Gu Zhenglin, Jiang Qian, Fu Amy K Y, Ip Nancy Y, Yan Zhen
Department of Physiology and Biophysics, State University of New York at Buffalo, School of Medicine and Biomedical Sciences, Buffalo, New York 14214, USA.
J Neurosci. 2005 May 18;25(20):4974-84. doi: 10.1523/JNEUROSCI.1086-05.2005.

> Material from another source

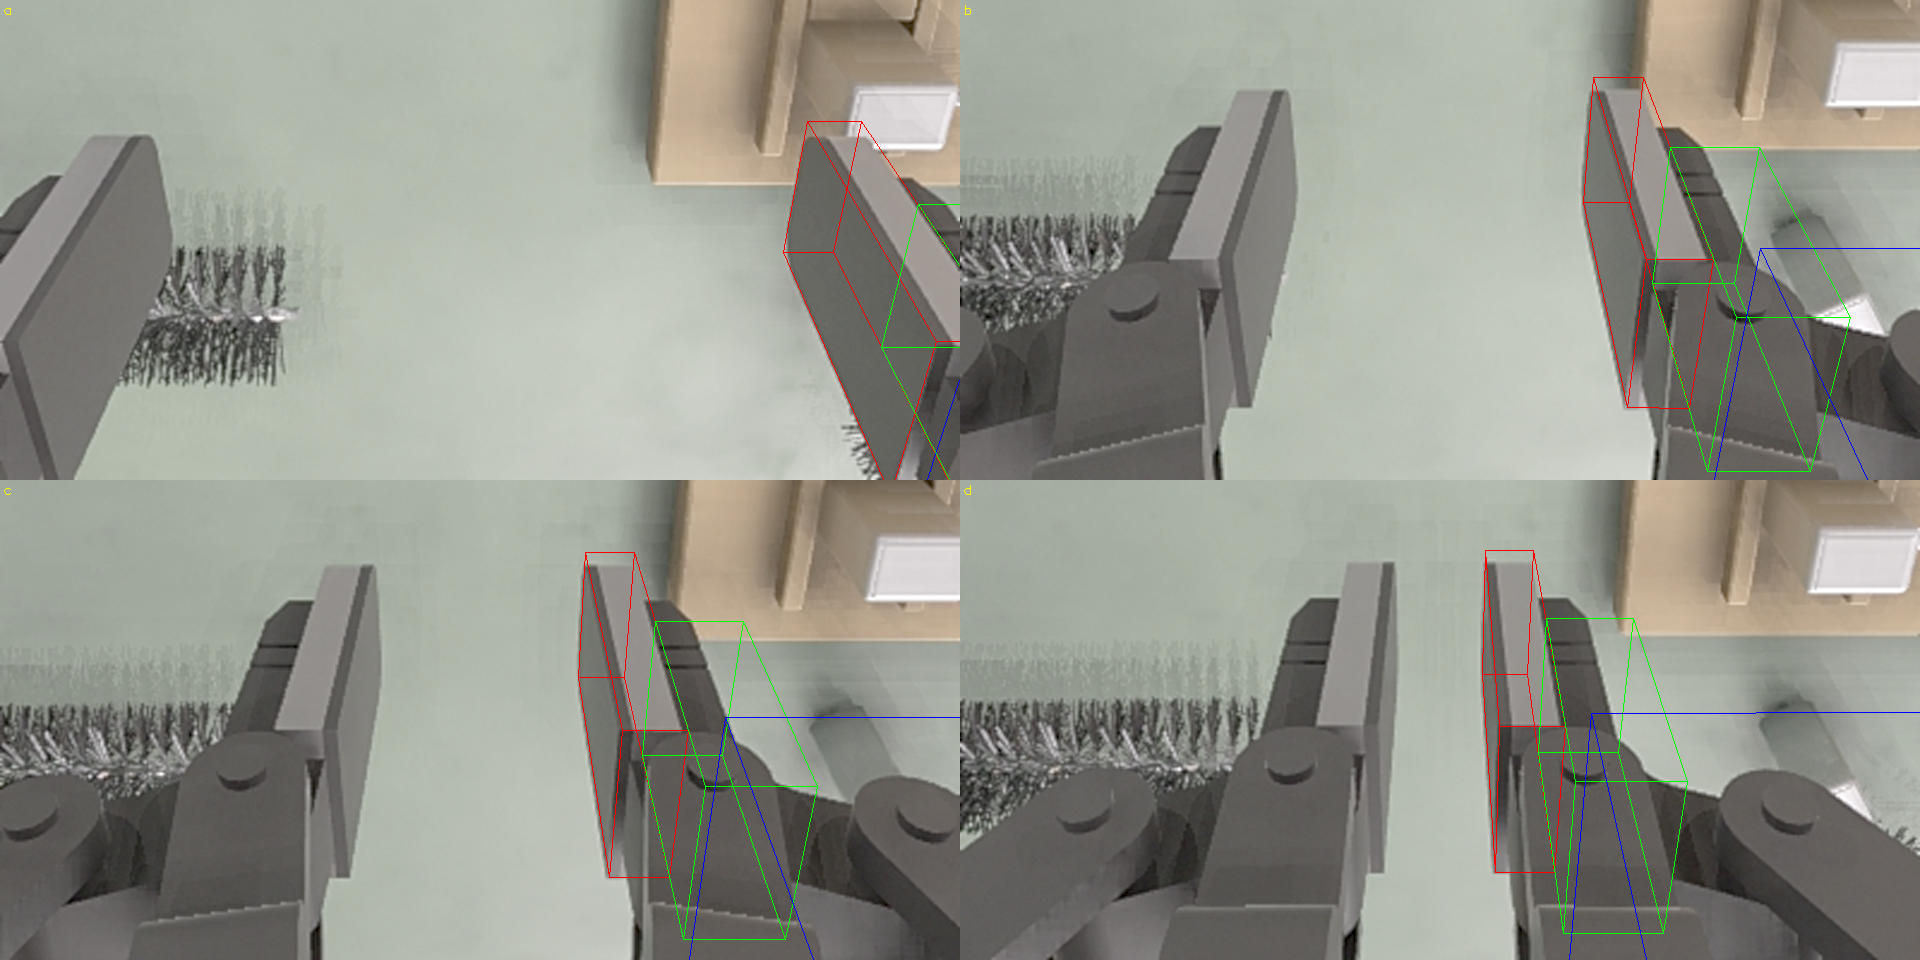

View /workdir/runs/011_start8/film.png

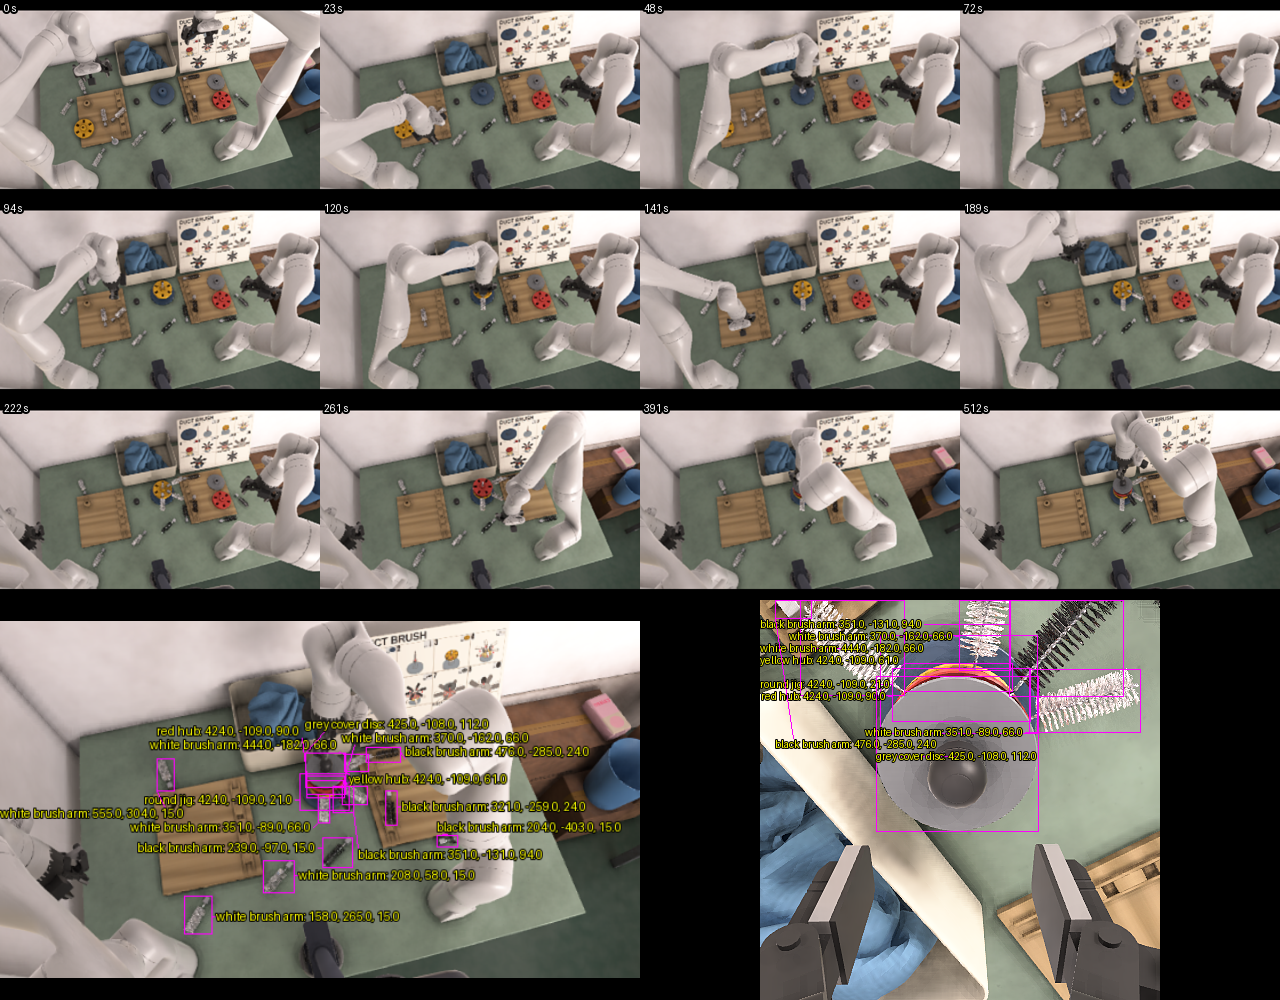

Recent linkage studies have identified a significant association of the neuregulin gene with schizophrenia, but how neuregulin is involved in schizophrenia is primarily unknown. Aberrant NMDA receptor functions have been implicated in the pathophysiology of schizophrenia. Therefore, we hypothesize that neuregulin, which is present in glutamatergic synaptic vesicles, may affect NMDA receptor functions via actions on its ErbB receptors enriched in postsynaptic densities, hence participating in emotional regulation and cognitive processes that are impaired in schizophrenia. To test this, we examined the regulation of NMDA receptor currents by neuregulin signaling pathways in prefrontal cortex (PFC), a prominent area affected in schizophrenia. We found that bath perfusion of neuregulin significantly reduced whole-cell NMDA receptor currents in acutely isolated and cultured PFC pyramidal neurons and decreased NMDA receptor-mediated EPSCs in PFC slices. The effect of neuregulin was mainly blocked by application of the ErbB receptor tyrosine kinase inhibitor, phospholipase C (PLC) inhibitor, IP3 receptor (IP3R) antagonist, or Ca2+ chelators. The neuregulin regulation of NMDA receptor currents was also markedly attenuated in cultured neurons transfected with mutant forms of Ras or a dominant-negative form of MEK1 (mitogen-activated protein kinase kinase 1). Moreover, the neuregulin effect was prevented by agents that stabilize or disrupt actin polymerization but not by agents that interfere with microtubule assembly. Furthermore, neuregulin treatment increased the abundance of internalized NMDA receptors in cultured PFC neurons, which was also sensitive to agents affecting actin cytoskeleton. Together, our study suggests that both PLC/IP3R/Ca2+ and Ras/MEK/ERK (extracellular signal-regulated kinase) signaling pathways are involved in the neuregulin-induced reduction of NMDA receptor currents, which is likely through enhancing NR1 internalization via an actin-dependent mechanism.
近期的连锁研究已确定神经调节蛋白基因与精神分裂症之间存在显著关联,但神经调节蛋白如何参与精神分裂症的发病机制主要仍不清楚。异常的N-甲基-D-天冬氨酸(NMDA)受体功能被认为与精神分裂症的病理生理学有关。因此,我们推测,存在于谷氨酸能突触小泡中的神经调节蛋白,可能通过作用于富含突触后致密物的ErbB受体来影响NMDA受体功能,从而参与精神分裂症中受损的情绪调节和认知过程。为了验证这一推测,我们研究了神经调节蛋白信号通路对前额叶皮质(PFC)中NMDA受体电流的调节作用,前额叶皮质是精神分裂症中受影响的一个重要区域。我们发现,在急性分离和培养的PFC锥体神经元中,浴灌流神经调节蛋白可显著降低全细胞NMDA受体电流,并减少PFC脑片中NMDA受体介导的兴奋性突触后电流(EPSCs)。神经调节蛋白的作用主要被ErbB受体酪氨酸激酶抑制剂、磷脂酶C(PLC)抑制剂、肌醇三磷酸受体(IP3R)拮抗剂或Ca2+螯合剂所阻断。在用Ras突变体形式或MEK1(丝裂原活化蛋白激酶激酶1)的显性负性形式转染的培养神经元中,神经调节蛋白对NMDA受体电流的调节作用也明显减弱。此外,稳定或破坏肌动蛋白聚合的药物可阻止神经调节蛋白的作用,但干扰微管组装的药物则不能。此外,神经调节蛋白处理增加了培养的PFC神经元中内化NMDA受体的丰度,这对影响肌动蛋白细胞骨架的药物也敏感。总之,我们的研究表明,PLC/IP3R/Ca2+和Ras/MEK/细胞外信号调节激酶(ERK)信号通路均参与了神经调节蛋白诱导的NMDA受体电流减少,这可能是通过肌动蛋白依赖性机制增强NR1内化实现的。